Eppure, anche ieri sera a Salerno, la Joya ha dimostrato non solo di essere fondamentale attraverso gol e giocate, ma anche di essere ormai diventata un leader. A dispetto del rigore fallito nel finale, complice anche un campo non in perfette condizioni che lo ha fatto scivolare al momento di calciare, il numero 10 juventino ha offerto un’altra prestazione di livello in questo inizio di stagione, dimostrandosi anche importante punto di appoggio in qualsiasi zona di campo, pronto ad aiutare il compagno in difficoltà, così come gli ha chiesto a più riprese di fare Allegri. L’ennesimo tentativo di rimonta in classifica, così come dopo il pareggio di San Siro con l’Inter, parte ancora una volta dai piedi dell’ex Picciriddu, ormai diventato uomo.

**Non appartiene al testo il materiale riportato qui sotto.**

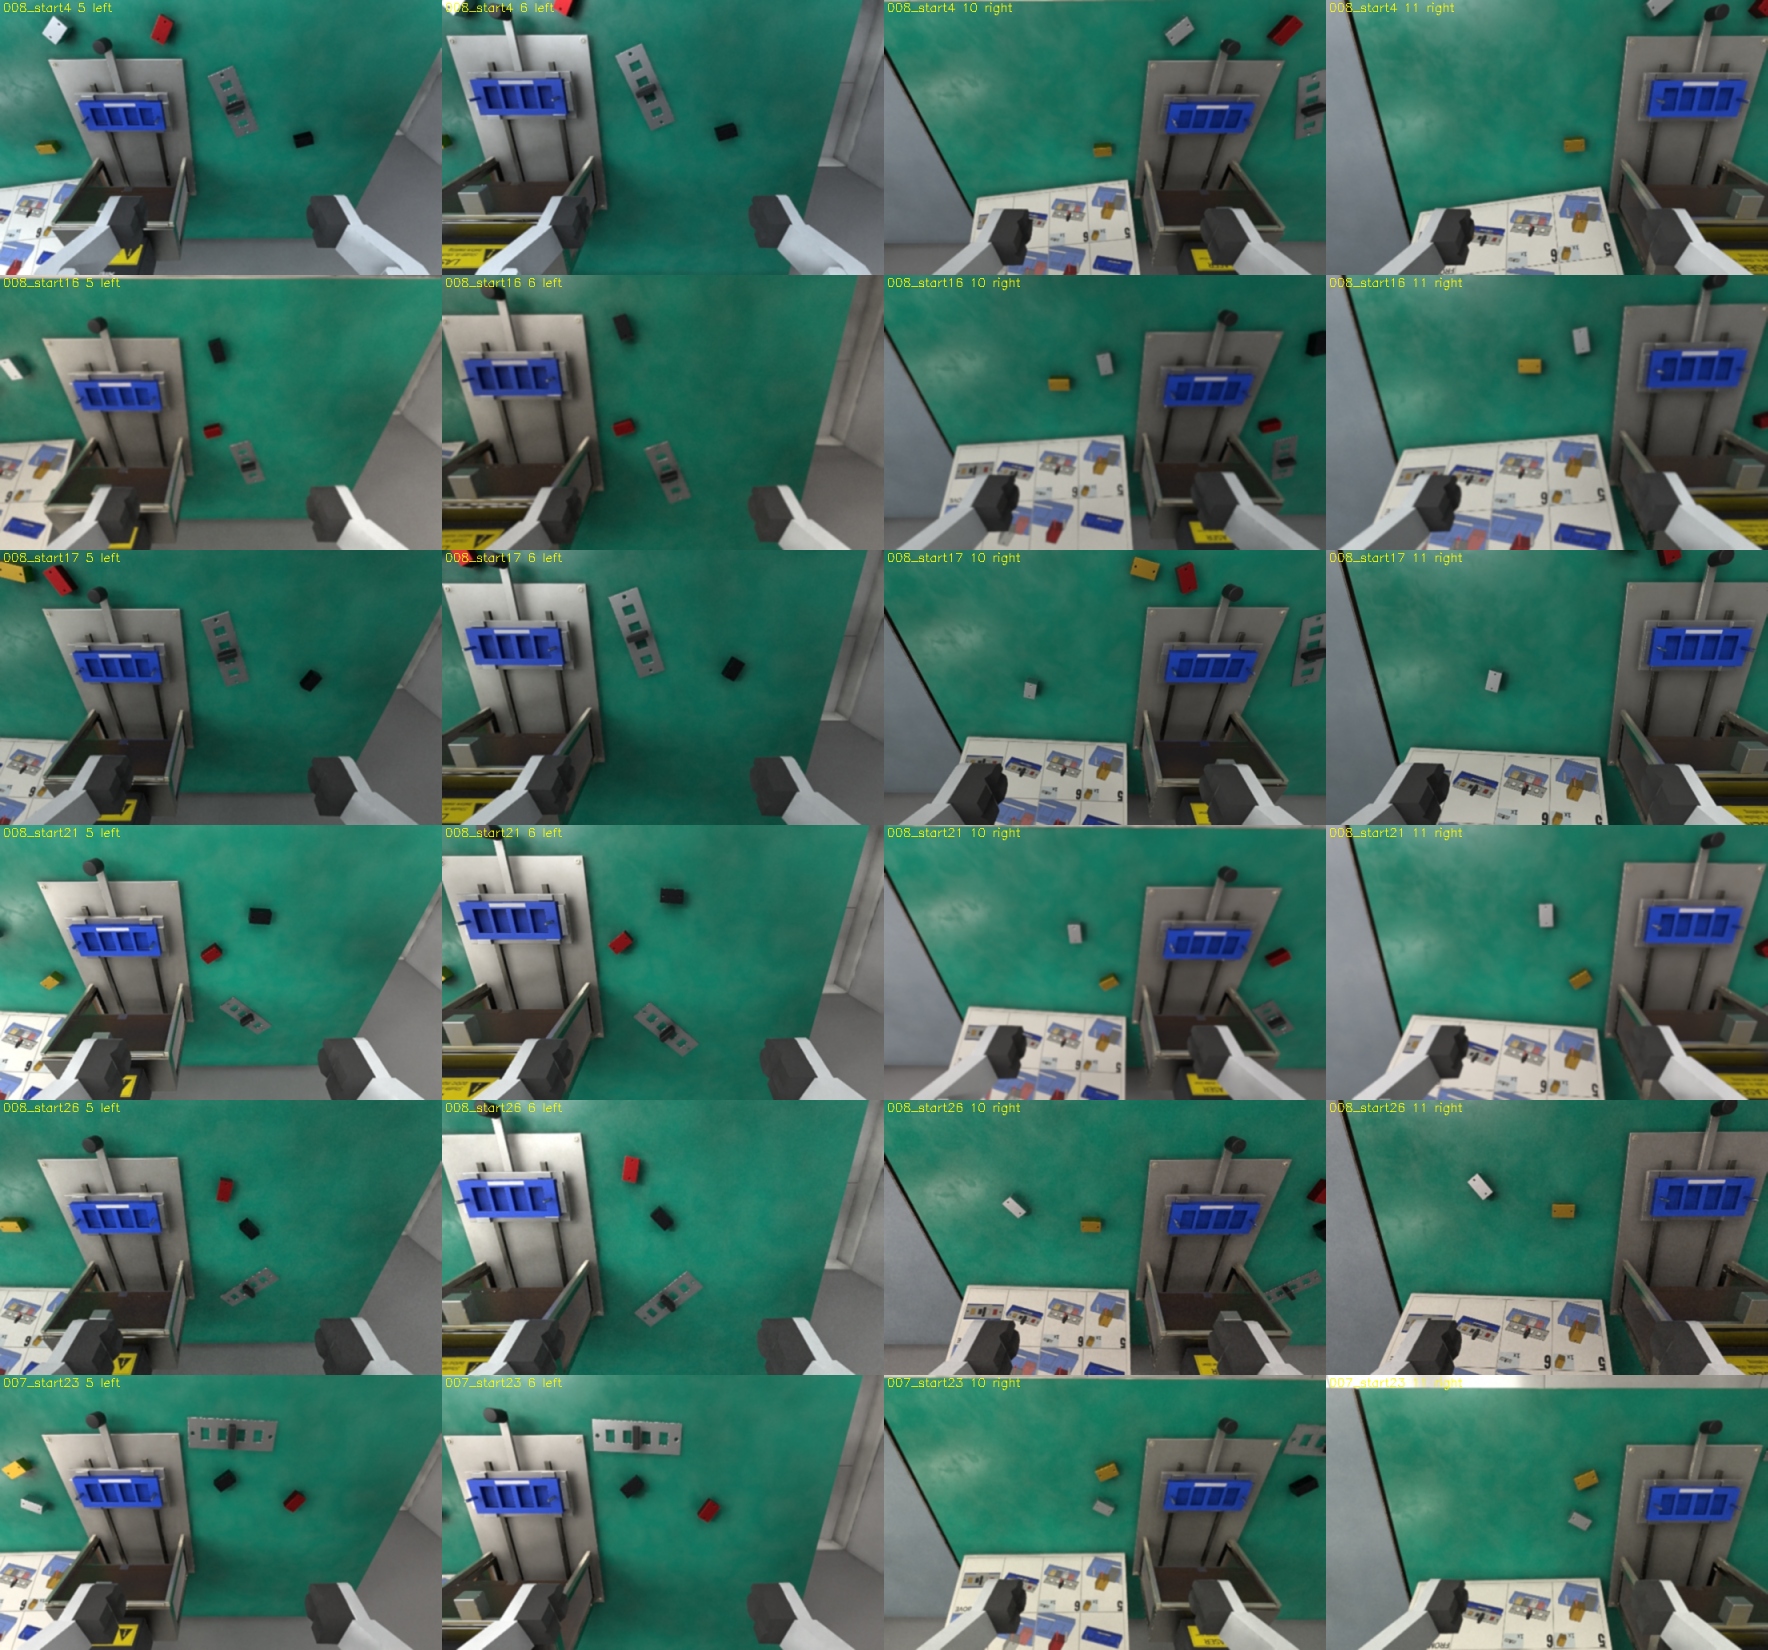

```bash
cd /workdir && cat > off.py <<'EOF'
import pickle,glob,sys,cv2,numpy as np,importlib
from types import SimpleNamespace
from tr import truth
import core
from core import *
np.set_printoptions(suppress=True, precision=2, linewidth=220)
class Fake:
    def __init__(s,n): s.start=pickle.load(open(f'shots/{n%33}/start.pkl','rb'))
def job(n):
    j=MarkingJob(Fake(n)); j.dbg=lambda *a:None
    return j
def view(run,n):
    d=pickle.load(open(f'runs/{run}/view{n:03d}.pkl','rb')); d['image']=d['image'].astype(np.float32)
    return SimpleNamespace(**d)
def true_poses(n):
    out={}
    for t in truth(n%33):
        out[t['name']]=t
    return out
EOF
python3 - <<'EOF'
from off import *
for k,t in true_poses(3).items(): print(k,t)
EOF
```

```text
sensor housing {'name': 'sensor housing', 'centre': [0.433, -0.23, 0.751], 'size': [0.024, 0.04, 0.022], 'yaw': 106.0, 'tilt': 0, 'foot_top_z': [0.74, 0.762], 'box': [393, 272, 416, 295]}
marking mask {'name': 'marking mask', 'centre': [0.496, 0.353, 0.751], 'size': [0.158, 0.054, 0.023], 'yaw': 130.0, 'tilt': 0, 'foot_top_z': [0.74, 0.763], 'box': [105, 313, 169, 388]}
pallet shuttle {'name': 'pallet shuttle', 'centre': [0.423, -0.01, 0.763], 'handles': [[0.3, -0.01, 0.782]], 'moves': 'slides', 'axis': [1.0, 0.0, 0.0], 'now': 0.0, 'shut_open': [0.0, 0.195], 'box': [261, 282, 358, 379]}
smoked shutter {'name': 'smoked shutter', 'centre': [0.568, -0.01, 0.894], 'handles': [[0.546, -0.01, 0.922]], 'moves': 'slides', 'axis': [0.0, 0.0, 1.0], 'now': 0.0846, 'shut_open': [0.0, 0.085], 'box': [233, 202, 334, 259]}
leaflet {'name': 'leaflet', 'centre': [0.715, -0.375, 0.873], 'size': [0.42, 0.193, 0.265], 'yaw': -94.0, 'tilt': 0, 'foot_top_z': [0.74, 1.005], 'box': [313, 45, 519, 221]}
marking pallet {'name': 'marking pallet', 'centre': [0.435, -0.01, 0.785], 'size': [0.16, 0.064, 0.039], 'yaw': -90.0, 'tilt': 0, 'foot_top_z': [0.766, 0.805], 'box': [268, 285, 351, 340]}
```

Fin qui capocannoniere della Juve in Serie A (anche se i soli quattro gol sono pochini, ma c’è tempo per migliorare la statistica), Dybala attende ora di firmare il tanto agognato rinnovo di cui si parla da ormai diversi mesi. Le lodi per lui si sprecano e, nonostante i mugugni di una parte della tifoseria per le sue condizioni fisiche, questa squadra non può fare a meno dell’argentino. Per arrivare alla firma ci vorrà un importante esborso economico, che di questi tempi non è facile, ma in società tutti sembrano ormai convinti. Dopo stagioni passate all’ombra di Cristiano Ronaldo, il 28enne è finalmente pronto a riprendersi la scena, completando quel processo di maturazione fin qui rimasto in sospeso. Certo, la botta per la partenza a fine agosto di Cr7, nei numeri, non è ancora stata del tutto assorbita ma, se la Vecchia Signora ha ancora qualche possibilità di svoltare dopo un inizio terrificante, il merito è soprattutto del suo futuro capitano.